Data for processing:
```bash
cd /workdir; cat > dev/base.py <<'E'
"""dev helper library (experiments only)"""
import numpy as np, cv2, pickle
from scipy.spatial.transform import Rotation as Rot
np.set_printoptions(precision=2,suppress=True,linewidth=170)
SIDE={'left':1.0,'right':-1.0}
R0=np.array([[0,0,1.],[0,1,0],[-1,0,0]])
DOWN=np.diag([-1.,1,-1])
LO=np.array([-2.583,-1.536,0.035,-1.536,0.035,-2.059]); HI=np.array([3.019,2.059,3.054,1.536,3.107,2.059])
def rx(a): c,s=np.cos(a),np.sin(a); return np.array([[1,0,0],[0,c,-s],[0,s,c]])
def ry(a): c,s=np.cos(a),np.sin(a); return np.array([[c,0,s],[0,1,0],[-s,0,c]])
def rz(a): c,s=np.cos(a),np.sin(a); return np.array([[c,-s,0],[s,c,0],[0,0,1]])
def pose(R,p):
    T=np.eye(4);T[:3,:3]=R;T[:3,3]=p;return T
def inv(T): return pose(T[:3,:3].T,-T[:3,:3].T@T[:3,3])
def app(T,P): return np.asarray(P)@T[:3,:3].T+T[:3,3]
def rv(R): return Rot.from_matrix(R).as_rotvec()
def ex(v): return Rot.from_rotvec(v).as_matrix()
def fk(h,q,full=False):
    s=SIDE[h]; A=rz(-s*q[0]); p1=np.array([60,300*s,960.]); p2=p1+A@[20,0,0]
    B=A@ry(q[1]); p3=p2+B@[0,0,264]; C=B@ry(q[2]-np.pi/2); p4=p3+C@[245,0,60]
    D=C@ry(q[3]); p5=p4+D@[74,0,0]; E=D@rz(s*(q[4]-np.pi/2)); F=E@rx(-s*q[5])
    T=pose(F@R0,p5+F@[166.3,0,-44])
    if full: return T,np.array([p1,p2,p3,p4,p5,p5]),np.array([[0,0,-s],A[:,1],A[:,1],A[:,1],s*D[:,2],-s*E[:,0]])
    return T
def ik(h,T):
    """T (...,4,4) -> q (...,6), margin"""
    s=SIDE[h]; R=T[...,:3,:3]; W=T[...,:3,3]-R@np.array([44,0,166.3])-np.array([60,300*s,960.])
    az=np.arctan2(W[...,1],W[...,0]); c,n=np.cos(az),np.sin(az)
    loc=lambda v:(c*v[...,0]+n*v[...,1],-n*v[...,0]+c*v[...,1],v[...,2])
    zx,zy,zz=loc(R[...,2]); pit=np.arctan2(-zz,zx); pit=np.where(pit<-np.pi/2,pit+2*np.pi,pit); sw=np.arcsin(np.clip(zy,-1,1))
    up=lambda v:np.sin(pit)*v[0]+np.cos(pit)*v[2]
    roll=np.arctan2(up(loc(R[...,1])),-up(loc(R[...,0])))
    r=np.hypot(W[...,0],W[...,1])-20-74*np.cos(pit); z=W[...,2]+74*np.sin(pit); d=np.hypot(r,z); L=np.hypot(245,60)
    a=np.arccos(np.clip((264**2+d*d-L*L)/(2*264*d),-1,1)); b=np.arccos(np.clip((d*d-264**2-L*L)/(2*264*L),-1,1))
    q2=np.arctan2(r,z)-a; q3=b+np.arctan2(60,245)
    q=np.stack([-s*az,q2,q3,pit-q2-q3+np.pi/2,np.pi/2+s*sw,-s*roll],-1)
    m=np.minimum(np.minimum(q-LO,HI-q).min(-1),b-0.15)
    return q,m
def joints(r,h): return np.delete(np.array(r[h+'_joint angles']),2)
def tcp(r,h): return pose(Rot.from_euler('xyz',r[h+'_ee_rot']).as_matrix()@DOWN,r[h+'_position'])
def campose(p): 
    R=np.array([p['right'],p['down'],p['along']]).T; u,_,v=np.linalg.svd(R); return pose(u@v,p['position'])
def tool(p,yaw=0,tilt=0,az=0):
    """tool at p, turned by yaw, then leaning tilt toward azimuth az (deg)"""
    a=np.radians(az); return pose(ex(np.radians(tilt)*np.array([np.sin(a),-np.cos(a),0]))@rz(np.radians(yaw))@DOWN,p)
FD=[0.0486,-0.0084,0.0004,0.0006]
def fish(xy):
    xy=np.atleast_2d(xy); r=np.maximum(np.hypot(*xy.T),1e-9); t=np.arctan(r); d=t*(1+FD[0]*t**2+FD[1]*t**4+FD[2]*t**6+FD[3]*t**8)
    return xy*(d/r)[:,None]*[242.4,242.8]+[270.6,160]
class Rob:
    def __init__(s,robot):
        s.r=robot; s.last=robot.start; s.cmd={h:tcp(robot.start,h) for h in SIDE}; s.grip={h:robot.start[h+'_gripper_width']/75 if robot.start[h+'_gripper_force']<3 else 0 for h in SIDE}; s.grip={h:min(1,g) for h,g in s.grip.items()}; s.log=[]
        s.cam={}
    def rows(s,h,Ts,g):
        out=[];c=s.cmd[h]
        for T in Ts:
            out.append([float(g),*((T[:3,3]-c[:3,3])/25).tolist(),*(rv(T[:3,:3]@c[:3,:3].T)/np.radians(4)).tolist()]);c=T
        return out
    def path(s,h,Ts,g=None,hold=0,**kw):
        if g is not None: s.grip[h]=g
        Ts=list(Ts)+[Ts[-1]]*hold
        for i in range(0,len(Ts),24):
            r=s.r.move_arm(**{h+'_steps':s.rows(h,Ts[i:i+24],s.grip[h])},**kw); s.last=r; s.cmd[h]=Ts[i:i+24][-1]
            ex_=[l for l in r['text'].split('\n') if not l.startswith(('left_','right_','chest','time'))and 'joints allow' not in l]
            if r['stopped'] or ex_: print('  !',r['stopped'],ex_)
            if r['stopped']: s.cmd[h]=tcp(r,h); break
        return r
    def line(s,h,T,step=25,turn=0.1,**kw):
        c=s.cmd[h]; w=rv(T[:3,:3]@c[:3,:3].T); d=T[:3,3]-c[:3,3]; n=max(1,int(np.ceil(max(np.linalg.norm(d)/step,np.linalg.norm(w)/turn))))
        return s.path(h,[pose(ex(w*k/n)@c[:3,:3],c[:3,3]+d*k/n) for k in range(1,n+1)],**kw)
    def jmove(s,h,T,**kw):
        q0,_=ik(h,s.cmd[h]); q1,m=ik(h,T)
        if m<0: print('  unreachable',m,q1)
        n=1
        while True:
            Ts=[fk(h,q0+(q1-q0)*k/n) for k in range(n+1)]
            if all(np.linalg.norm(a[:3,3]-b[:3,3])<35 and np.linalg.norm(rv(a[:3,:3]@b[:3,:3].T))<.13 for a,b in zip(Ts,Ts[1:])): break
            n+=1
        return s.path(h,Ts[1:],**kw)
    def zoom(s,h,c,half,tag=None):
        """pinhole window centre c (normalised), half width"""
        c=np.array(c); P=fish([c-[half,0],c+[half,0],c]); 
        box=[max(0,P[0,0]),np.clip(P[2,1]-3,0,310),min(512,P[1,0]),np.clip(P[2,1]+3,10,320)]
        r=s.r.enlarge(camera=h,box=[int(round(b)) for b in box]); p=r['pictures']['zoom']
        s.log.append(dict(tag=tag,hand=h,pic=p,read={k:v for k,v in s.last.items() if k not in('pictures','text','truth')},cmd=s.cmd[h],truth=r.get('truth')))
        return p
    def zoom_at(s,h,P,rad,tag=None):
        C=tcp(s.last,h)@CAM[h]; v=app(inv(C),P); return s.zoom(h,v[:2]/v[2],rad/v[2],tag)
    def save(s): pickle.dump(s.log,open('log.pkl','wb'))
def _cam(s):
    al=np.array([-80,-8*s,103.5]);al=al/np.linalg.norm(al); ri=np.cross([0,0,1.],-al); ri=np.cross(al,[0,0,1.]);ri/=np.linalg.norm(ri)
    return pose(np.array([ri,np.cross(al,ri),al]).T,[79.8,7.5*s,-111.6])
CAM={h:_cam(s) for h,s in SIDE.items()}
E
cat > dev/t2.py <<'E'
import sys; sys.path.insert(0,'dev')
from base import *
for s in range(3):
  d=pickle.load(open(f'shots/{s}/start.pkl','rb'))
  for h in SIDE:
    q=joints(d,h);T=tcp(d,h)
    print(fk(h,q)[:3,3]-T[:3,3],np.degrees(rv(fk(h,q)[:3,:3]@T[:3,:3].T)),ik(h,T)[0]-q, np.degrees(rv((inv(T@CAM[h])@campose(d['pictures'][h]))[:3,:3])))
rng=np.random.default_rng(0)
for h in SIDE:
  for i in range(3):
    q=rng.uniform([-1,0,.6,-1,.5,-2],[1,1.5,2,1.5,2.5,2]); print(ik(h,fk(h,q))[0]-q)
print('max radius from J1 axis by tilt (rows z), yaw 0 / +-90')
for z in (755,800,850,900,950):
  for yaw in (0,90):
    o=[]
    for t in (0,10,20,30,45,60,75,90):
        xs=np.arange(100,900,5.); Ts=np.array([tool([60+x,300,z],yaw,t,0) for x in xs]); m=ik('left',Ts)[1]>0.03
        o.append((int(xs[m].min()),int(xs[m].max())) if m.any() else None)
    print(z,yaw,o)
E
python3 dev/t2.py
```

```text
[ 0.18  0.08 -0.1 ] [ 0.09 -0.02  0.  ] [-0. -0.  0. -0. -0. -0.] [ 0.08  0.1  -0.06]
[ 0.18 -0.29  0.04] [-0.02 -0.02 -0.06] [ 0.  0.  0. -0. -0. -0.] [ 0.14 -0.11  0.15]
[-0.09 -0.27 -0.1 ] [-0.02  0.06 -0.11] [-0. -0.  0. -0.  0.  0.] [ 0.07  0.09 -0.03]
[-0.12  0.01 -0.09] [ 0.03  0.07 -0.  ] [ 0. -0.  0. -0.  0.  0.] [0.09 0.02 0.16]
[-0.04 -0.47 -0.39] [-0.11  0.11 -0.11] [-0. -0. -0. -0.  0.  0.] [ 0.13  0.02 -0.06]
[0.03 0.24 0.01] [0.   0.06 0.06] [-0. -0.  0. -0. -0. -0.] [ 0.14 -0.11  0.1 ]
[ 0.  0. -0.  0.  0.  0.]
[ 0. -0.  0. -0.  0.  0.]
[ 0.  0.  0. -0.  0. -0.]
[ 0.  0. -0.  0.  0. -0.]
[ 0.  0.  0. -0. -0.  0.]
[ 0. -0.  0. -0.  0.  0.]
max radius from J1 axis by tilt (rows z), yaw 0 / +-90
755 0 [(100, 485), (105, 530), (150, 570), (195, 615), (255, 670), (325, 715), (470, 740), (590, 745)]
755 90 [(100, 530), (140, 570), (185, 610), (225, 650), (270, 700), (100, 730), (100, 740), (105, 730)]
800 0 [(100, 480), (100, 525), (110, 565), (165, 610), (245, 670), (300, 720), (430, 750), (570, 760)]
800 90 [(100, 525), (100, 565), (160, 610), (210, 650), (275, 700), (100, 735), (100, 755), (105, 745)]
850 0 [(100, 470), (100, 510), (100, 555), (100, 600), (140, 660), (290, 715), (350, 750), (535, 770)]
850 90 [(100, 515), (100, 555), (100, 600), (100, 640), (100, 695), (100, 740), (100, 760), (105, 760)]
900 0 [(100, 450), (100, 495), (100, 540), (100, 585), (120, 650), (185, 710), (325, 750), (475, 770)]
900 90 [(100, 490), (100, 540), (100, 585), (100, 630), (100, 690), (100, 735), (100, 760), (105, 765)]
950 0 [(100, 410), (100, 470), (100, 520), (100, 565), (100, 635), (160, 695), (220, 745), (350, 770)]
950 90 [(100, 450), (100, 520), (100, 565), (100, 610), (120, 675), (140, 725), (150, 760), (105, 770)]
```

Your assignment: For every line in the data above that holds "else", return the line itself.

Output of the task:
        s.r=robot; s.last=robot.start; s.cmd={h:tcp(robot.start,h) for h in SIDE}; s.grip={h:robot.start[h+'_gripper_width']/75 if robot.start[h+'_gripper_force']<3 else 0 for h in SIDE}; s.grip={h:min(1,g) for h,g in s.grip.items()}; s.log=[]
        o.append((int(xs[m].min()),int(xs[m].max())) if m.any() else None)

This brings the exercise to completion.